2.2. Data Collection

All clinical measurements were performed by the principal investigator, with the same instruments. To test reliability, the pilot study was carried out on the separate sample of 25 elderly individuals (not included in final analyses). Reproducibility of tests was analyzed by the interclass correlation coefficient (ICC). The rater performed all clinical measurements on 5 patients per day during five consecutive days.

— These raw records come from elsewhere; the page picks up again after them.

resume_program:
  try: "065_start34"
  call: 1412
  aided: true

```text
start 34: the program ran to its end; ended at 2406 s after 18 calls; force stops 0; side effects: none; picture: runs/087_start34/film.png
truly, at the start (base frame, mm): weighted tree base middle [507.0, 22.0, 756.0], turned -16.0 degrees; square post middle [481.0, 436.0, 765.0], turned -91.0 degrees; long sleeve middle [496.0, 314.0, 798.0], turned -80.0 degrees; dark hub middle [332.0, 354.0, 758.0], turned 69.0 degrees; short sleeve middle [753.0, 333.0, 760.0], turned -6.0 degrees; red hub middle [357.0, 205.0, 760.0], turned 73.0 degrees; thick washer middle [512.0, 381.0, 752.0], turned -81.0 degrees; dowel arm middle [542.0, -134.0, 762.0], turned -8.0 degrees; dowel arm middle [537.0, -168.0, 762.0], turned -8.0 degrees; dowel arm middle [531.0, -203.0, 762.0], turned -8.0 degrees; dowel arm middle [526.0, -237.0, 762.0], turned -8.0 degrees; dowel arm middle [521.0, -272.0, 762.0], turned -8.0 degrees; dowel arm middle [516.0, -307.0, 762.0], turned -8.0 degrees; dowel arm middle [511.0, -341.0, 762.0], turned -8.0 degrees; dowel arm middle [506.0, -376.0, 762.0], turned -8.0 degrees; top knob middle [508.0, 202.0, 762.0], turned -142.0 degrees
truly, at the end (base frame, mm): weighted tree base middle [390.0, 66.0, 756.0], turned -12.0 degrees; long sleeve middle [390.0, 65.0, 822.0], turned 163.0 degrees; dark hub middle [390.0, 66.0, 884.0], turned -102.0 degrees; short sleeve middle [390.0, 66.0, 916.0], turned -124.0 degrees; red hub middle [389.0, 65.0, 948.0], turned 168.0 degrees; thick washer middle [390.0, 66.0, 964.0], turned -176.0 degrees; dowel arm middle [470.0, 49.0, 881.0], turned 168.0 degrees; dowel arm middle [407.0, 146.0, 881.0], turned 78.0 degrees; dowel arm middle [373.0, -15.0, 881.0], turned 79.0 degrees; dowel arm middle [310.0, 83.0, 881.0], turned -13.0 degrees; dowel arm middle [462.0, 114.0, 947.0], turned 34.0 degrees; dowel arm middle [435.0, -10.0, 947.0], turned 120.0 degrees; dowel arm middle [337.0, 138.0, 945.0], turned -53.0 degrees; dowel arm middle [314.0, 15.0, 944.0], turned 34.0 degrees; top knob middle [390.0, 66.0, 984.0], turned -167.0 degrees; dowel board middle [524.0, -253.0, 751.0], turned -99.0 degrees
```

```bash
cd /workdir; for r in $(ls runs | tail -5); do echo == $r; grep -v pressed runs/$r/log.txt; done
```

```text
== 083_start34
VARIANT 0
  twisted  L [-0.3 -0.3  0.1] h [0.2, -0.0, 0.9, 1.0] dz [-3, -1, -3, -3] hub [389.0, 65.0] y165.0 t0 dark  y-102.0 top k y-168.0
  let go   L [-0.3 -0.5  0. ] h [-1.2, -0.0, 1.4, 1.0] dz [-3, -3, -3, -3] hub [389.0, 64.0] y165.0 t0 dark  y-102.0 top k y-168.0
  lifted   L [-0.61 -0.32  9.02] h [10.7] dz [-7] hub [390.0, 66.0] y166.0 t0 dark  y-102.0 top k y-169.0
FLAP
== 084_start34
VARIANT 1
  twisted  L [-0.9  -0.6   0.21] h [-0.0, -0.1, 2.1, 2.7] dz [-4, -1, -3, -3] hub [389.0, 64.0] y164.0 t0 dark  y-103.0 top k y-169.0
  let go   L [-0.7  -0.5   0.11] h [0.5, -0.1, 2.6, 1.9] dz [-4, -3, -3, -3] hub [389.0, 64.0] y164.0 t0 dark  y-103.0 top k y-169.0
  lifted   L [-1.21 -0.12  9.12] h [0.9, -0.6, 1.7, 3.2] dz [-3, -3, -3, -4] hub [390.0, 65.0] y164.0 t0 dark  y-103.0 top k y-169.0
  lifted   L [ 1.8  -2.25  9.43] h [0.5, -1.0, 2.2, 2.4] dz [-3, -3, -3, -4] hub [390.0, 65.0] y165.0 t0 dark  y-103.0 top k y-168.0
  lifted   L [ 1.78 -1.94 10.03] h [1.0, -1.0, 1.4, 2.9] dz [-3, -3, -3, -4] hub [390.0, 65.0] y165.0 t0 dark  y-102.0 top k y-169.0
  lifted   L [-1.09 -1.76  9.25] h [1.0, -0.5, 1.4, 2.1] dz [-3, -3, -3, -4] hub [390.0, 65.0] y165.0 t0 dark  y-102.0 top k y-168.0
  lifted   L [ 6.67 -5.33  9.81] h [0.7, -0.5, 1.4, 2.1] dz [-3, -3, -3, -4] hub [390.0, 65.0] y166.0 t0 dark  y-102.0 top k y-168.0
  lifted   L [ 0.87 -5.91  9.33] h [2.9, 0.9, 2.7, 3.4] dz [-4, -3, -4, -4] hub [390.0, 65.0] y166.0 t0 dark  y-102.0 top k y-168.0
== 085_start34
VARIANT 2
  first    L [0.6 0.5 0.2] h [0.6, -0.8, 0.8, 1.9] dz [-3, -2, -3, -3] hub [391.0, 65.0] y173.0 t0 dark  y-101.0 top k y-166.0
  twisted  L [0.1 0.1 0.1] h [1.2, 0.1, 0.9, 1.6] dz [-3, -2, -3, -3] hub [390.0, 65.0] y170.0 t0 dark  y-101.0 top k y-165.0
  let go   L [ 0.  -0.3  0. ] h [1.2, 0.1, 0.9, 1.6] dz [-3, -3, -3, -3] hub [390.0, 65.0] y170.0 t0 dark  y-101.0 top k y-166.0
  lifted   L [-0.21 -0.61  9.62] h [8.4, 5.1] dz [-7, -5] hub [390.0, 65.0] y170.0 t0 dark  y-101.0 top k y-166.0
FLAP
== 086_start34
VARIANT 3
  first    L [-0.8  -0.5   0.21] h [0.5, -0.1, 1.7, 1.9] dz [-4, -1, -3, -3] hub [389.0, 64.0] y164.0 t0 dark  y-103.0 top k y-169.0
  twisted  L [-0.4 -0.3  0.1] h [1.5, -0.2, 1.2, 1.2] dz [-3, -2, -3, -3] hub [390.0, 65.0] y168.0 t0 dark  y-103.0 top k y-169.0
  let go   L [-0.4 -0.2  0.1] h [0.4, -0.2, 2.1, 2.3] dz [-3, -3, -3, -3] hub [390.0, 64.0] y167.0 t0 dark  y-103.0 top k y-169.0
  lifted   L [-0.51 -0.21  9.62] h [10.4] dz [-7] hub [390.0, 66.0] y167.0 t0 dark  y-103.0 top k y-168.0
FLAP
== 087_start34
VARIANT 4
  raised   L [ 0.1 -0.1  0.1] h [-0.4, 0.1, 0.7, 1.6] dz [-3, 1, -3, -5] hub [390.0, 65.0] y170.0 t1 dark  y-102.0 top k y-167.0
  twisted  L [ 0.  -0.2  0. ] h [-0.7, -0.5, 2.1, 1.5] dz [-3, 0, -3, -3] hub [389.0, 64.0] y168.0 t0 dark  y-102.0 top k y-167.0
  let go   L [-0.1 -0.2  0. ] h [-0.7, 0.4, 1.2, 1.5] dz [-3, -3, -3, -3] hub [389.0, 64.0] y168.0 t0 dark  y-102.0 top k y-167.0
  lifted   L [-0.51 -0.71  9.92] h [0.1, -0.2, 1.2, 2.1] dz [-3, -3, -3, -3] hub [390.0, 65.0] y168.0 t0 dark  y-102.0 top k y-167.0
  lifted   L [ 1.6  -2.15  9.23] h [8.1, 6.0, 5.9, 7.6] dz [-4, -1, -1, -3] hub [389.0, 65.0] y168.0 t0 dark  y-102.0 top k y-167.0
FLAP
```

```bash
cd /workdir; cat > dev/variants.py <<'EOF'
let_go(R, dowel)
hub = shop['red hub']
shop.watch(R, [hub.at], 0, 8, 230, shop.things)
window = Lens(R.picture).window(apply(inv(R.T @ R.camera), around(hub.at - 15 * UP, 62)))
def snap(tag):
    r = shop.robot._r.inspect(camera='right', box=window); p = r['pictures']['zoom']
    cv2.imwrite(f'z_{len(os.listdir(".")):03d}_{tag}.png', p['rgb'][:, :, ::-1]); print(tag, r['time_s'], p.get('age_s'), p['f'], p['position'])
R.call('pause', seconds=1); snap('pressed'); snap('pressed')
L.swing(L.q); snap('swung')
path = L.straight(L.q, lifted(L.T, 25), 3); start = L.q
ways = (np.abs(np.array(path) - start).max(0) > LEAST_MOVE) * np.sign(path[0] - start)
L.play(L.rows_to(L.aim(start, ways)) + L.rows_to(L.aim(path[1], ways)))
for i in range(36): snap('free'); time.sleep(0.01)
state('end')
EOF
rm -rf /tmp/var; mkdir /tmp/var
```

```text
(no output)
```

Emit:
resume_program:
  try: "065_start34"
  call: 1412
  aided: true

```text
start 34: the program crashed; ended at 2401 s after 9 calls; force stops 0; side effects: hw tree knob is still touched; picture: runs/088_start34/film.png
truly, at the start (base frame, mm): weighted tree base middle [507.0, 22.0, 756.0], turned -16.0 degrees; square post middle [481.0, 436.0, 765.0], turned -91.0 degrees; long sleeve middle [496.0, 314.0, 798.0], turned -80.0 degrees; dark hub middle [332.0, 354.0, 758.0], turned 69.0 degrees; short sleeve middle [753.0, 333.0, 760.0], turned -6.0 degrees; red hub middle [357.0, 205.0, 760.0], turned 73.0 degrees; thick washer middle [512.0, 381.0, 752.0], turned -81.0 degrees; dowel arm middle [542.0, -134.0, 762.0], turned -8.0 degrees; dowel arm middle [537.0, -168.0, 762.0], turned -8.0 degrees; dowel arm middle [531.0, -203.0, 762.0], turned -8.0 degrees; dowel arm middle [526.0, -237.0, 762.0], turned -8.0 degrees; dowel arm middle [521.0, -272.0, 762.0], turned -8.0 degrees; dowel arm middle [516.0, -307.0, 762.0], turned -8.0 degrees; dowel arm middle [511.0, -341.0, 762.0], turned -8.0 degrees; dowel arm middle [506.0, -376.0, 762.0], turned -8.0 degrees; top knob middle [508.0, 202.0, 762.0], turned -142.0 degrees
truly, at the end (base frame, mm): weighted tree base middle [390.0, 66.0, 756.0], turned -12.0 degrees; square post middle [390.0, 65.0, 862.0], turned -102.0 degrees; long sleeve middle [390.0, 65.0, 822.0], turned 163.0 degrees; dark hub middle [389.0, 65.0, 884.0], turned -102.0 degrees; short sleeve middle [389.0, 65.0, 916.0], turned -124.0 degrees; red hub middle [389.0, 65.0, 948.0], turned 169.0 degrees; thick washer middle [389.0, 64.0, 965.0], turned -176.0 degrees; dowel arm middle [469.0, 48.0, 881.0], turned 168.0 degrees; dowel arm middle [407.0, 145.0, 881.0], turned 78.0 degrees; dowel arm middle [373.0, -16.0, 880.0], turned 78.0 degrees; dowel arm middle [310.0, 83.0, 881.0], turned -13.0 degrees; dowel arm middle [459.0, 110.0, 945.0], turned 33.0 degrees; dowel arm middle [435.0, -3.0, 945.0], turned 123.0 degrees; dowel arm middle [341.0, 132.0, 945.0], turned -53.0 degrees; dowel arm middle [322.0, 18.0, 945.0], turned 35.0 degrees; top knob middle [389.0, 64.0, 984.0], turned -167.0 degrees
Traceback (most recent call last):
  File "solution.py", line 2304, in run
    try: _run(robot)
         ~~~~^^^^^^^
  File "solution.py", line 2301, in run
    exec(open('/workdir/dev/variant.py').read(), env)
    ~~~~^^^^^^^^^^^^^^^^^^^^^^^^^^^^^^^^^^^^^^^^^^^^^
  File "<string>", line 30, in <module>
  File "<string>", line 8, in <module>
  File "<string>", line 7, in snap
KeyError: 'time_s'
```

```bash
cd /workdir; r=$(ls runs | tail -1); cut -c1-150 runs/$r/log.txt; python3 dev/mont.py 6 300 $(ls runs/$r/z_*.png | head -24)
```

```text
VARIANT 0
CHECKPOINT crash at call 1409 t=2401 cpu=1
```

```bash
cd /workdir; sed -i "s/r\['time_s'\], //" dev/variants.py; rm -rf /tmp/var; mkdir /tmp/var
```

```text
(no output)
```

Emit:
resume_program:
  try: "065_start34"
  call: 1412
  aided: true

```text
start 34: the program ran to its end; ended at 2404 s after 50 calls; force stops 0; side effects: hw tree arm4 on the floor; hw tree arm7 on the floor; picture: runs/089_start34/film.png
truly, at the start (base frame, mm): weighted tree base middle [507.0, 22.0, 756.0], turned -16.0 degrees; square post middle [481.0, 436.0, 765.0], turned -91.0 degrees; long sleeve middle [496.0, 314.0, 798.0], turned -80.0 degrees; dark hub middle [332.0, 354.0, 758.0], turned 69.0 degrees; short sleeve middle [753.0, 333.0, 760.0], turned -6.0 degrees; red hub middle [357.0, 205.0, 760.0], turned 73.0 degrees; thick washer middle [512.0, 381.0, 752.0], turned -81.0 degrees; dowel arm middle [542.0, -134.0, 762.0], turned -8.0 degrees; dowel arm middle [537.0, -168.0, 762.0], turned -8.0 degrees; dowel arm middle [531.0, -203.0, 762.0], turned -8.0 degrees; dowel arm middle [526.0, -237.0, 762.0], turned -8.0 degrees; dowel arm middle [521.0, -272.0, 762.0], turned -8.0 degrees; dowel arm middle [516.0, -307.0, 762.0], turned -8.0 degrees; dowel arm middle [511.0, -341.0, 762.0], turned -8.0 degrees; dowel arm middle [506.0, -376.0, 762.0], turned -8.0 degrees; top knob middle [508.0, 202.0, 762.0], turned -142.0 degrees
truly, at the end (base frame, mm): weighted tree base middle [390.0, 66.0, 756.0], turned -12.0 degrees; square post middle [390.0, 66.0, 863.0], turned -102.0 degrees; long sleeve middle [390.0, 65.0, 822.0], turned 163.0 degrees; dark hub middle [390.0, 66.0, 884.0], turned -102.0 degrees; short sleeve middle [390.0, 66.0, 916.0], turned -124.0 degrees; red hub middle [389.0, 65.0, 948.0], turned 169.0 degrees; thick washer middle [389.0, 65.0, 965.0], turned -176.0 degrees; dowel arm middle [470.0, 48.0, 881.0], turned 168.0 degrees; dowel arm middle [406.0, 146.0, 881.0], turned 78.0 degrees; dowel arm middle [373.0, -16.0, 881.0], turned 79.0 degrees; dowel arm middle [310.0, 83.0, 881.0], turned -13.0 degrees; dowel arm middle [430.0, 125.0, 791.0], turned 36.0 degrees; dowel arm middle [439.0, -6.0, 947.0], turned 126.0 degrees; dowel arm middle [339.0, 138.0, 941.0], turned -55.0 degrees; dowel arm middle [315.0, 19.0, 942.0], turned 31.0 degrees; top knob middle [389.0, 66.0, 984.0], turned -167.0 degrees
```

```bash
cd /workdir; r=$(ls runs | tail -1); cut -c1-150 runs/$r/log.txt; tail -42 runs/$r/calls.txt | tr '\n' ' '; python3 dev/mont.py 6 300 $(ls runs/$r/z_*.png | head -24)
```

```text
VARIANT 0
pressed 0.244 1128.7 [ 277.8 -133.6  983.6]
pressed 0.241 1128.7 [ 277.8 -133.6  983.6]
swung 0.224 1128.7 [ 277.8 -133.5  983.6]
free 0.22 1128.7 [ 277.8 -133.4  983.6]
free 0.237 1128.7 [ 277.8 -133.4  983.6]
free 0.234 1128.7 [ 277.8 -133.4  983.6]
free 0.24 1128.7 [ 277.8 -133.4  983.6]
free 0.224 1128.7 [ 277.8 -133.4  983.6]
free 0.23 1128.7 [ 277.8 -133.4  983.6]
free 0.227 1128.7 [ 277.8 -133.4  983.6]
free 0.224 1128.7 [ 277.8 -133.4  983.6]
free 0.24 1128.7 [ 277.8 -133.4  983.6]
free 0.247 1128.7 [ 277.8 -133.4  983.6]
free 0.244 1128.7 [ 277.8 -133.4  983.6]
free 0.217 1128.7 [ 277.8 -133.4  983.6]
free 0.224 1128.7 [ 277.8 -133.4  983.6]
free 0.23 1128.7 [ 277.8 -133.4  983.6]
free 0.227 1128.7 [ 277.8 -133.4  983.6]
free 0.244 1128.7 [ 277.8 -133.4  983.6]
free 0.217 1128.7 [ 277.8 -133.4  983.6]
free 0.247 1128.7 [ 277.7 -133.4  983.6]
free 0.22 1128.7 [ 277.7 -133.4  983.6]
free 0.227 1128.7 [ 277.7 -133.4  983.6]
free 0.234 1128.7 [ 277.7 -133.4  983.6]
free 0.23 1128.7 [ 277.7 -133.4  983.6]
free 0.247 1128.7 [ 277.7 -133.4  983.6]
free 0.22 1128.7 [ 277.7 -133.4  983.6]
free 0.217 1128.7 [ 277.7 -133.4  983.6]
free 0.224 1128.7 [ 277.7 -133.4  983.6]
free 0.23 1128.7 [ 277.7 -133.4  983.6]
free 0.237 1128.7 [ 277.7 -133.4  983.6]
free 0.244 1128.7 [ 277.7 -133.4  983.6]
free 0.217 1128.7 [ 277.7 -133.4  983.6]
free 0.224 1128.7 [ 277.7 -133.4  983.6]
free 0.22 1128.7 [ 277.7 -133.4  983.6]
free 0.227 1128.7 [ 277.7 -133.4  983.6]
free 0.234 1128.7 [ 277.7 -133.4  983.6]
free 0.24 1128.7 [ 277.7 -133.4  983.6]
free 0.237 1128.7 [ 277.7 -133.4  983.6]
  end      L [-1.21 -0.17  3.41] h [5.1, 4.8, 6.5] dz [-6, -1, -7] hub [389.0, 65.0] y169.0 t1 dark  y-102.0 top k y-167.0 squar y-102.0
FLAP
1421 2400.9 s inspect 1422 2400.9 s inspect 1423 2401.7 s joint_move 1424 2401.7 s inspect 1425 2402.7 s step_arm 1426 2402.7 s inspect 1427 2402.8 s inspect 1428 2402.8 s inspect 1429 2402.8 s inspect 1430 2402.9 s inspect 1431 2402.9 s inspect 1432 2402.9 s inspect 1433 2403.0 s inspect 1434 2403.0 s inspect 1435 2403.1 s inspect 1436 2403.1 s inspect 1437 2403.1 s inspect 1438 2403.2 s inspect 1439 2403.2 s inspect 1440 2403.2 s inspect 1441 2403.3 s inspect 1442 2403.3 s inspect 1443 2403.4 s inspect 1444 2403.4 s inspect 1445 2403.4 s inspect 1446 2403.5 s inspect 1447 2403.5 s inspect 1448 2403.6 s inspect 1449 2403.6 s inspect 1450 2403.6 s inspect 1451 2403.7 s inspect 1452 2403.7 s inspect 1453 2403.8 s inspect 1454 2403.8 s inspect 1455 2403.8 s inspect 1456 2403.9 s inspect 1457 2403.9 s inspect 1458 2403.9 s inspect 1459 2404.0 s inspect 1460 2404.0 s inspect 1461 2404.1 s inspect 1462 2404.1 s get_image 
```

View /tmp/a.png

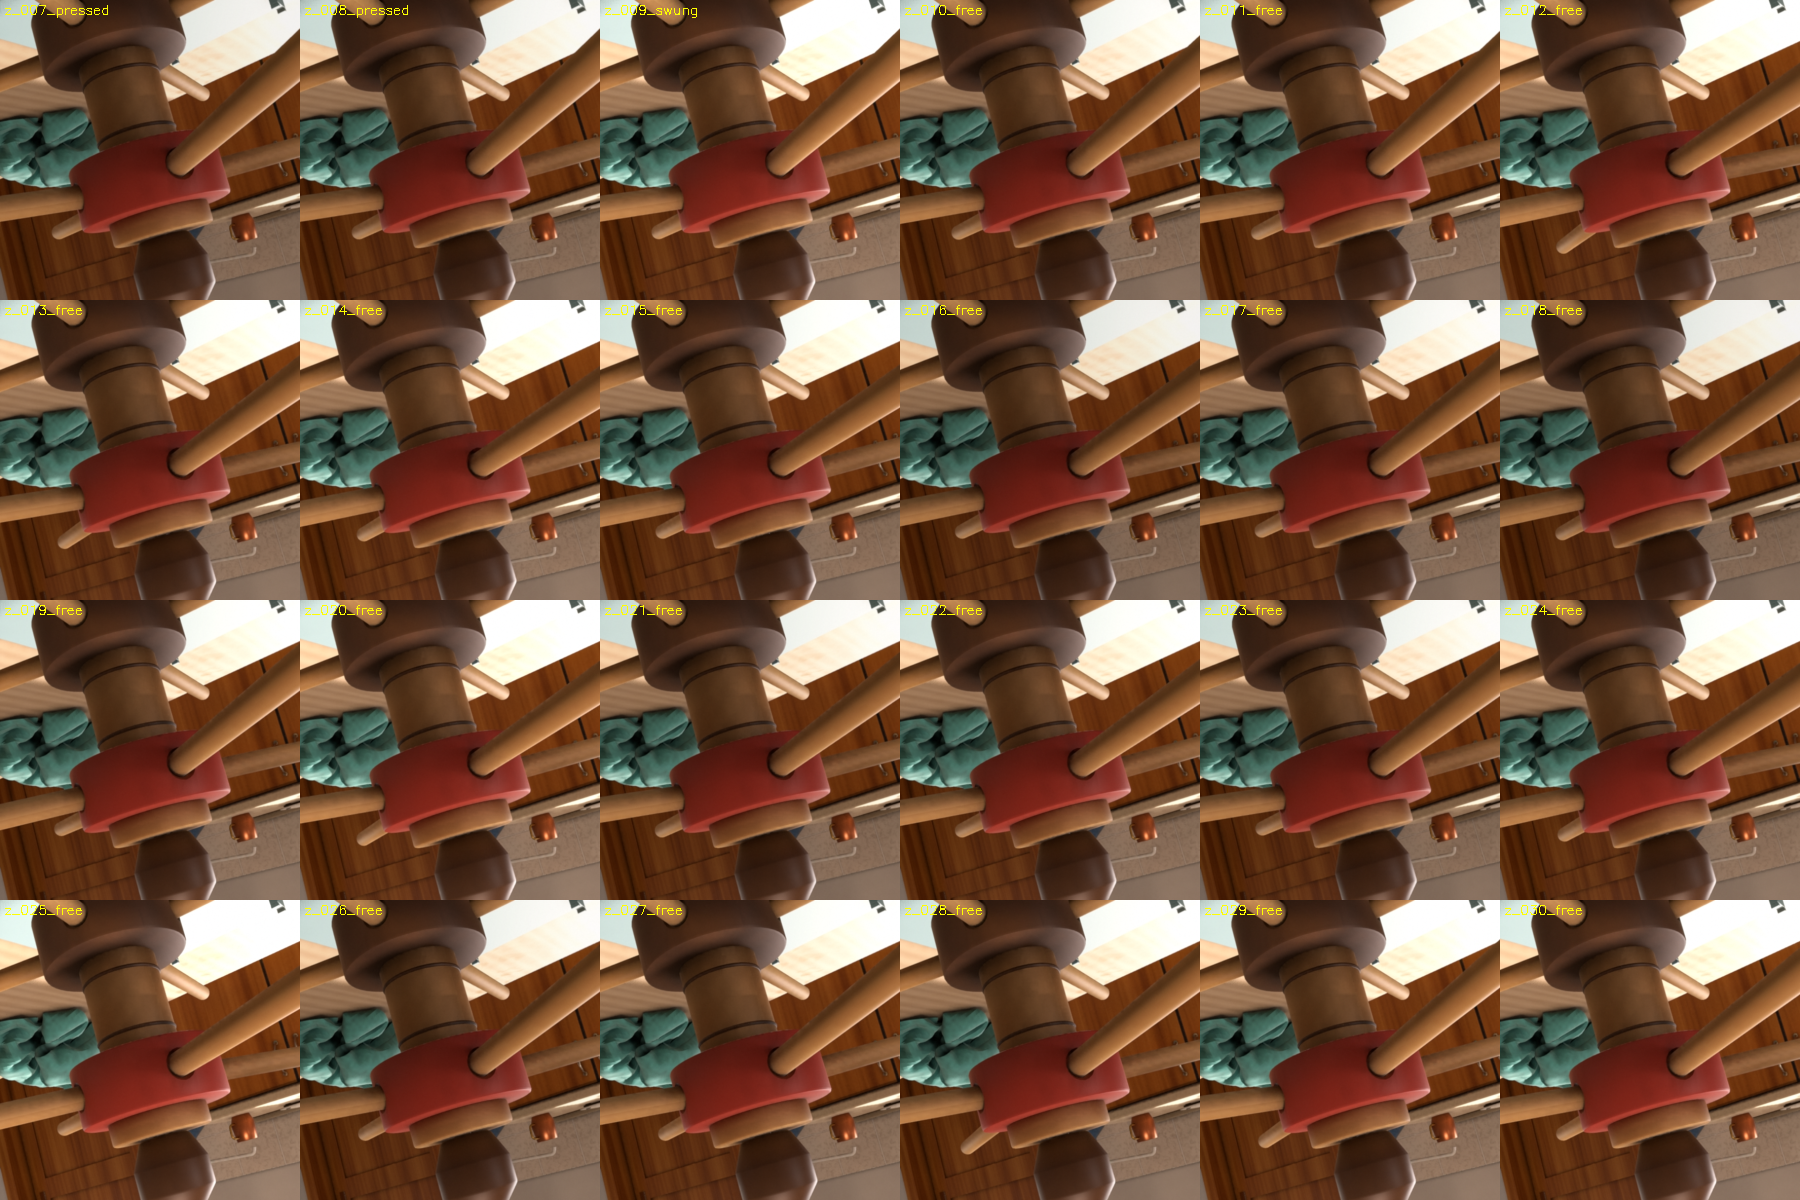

The measurements were repeated seven days later, by the same rater and on the same individuals. ICC estimates were between 0.798 and 0.886, so the level of intrarater reliability could be regarded as good. Research assistants and trained nursing students administered questionnaires. To maintain anonymity and confidentiality, no identifying information about participants was collected. The principal investigator explained the aims of the study and asked each participant to sign an informed consent form. This study was conducted according to the guidelines laid down in the Declaration of Helsinki, and all procedures involving research study participants were approved by the Ethics Committee of Faculty of Medicine Foca (No: 01-2-1). Written informed consent was obtained from all subjects/patients.

2.3. Instruments
2.3.1. Comprehensive Geriatric Assessment

To meet the expert recommendations, clinical assessment of undernutrition risk included the evaluation of dietary, anthropometric, functional, and biochemical indicators [6, 23]. The sociodemographic questionnaire was designed for the study included information on gender, age, marital status, place of living, education, medications. Comprehensive Geriatric multidimensional assessment (CGA) was carried out to evaluate general health, functional, and cognitive capabilities. Ability to perform basic and instrumental activities of daily living (ADL) was assessed using the Katz Index [24] and Lawton Scale [25]. The researchers used the Bosnian versions of questionnaires. Katz index included bathing, toileting, dressing, transferring, continence, and feeding independence. If no assistance was needed, individuals were considered independent (1 point). The score ranged from 0–6, with lower scores indicating greater dependence. The Lawton Scale evaluated the ability of participants to live independently in the community (8 items) and was distributed to community-dwelling participants only. Items were rated on the scale from 0 (low functioning) to 8 (high functioning). Cronbach’s alpha coefficients for the Katz Index and Lawton Scale in Bosnian language were considered good (α = 0.874) and excellent (α = 0.952).

To assess memory, calculation, and orientation, the Six-Item Cognitive Impairment test (6-CIT) was used. Scoring was inverse and included the following categories: <10 (normal cognitive functioning); 10–19 (mild cognitive impairment); ≥20 (significant cognitive impairment) [26]. According to Cronbach’s coefficient value of 0.827, the reliability of 6-CIT was good.

Timed Up and Go Test was performed to assess mobility. A standard chair with support for the spine was used. The participants were required to rise from the chair, walk at a normal pace 3 m to a line on the floor, turn, walk back to the chair, and sit down, without any encouragement from the investigator. In one-minute intervals, three tests were completed and measured in seconds (stopwatch). The best time recorded was considered as the performance score for mobility. The thresholds were categorized as follows: <10 s (normal); 11–20 s (good mobility); and >21 s (impaired mobility) [27].

The functional reach test was carried out with the participants standing with their dominant arm next to the wall, placed at 90 degrees of shoulder flexion, with elbows and hands extended. Fingers were closed into a fist. The starting position was recorded at the tip of the middle finger on the measuring tape. The participants were instructed to reach as far as they could without taking a step or lowering their arm. The test was repeated three times with a pause of 30 sec in between. The difference between the starting and reached point was calculated in centimeters, and the mean value was recorded. The threshold for impaired mobility was <15 [28].

2.3.2. Nutritional Status Assessment

Likelihood of undernutrition was assessed by Mini Nutritional Assessment (MNA). MNA included 18 items grouped into screening (food intake, weight loss, mobility, suffered psychological stress, and neuropsychological problems) and assessment scales (independence, medications, pressure sore’s presence, and protein intake). Total indicator scores were categorized as undernutrition (<17); a risk of undernutrition (17–23.9); and normal nutritional status (≥24) [29]. Internal consistency was calculated, and Cronbach’s α coefficient of 0.726 indicated adequate reliability of MNA.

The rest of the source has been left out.